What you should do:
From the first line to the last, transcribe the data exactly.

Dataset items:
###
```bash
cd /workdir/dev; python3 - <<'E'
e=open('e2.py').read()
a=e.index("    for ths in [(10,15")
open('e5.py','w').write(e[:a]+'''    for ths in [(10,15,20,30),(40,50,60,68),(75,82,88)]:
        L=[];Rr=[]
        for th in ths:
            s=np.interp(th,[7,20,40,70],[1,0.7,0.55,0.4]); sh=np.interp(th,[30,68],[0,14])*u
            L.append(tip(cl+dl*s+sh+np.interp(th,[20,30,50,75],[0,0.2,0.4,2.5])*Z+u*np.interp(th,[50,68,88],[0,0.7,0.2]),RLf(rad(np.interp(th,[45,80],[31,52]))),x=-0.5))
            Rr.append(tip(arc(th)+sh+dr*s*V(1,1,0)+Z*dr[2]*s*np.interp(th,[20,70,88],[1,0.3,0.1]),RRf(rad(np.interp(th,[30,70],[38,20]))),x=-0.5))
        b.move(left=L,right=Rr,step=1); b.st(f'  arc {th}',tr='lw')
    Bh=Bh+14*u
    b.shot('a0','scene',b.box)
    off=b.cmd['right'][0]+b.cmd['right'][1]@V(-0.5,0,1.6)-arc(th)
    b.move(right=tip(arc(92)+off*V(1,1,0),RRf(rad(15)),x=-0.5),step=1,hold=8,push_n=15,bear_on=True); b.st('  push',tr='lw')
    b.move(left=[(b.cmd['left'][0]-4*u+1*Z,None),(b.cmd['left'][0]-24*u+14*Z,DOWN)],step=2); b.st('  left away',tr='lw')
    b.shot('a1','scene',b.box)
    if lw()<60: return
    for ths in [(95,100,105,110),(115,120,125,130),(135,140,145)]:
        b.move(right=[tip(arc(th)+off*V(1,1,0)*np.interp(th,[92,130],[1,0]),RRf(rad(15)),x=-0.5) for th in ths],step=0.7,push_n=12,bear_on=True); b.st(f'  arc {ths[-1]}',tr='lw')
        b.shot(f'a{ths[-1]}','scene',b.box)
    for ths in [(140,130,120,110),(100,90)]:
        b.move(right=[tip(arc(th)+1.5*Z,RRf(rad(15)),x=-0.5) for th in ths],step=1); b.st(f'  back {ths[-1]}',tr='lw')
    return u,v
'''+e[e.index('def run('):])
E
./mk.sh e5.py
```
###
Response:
```bash
cd /workdir/dev; python3 - <<'E'
e=open('e2.py').read()
a=e.index("    for ths in [(10,15")
open('e5.py','w').write(e[:a]+'''    for ths in [(10,15,20,30),(40,50,60,68),(75,82,88)]:
        L=[];Rr=[]
        for th in ths:
            s=np.interp(th,[7,20,40,70],[1,0.7,0.55,0.4]); sh=np.interp(th,[30,68],[0,14])*u
            L.append(tip(cl+dl*s+sh+np.interp(th,[20,30,50,75],[0,0.2,0.4,2.5])*Z+u*np.interp(th,[50,68,88],[0,0.7,0.2]),RLf(rad(np.interp(th,[45,80],[31,52]))),x=-0.5))
            Rr.append(tip(arc(th)+sh+dr*s*V(1,1,0)+Z*dr[2]*s*np.interp(th,[20,70,88],[1,0.3,0.1]),RRf(rad(np.interp(th,[30,70],[38,20]))),x=-0.5))
        b.move(left=L,right=Rr,step=1); b.st(f'  arc {th}',tr='lw')
    Bh=Bh+14*u
    b.shot('a0','scene',b.box)
    off=b.cmd['right'][0]+b.cmd['right'][1]@V(-0.5,0,1.6)-arc(th)
    b.move(right=tip(arc(92)+off*V(1,1,0),RRf(rad(15)),x=-0.5),step=1,hold=8,push_n=15,bear_on=True); b.st('  push',tr='lw')
    b.move(left=[(b.cmd['left'][0]-4*u+1*Z,None),(b.cmd['left'][0]-24*u+14*Z,DOWN)],step=2); b.st('  left away',tr='lw')
    b.shot('a1','scene',b.box)
    if lw()<60: return
    for ths in [(95,100,105,110),(115,120,125,130),(135,140,145)]:
        b.move(right=[tip(arc(th)+off*V(1,1,0)*np.interp(th,[92,130],[1,0]),RRf(rad(15)),x=-0.5) for th in ths],step=0.7,push_n=12,bear_on=True); b.st(f'  arc {ths[-1]}',tr='lw')
        b.shot(f'a{ths[-1]}','scene',b.box)
    for ths in [(140,130,120,110),(100,90)]:
        b.move(right=[tip(arc(th)+1.5*Z,RRf(rad(15)),x=-0.5) for th in ths],step=1); b.st(f'  back {ths[-1]}',tr='lw')
    return u,v
'''+e[e.index('def run('):])
E
./mk.sh e5.py
```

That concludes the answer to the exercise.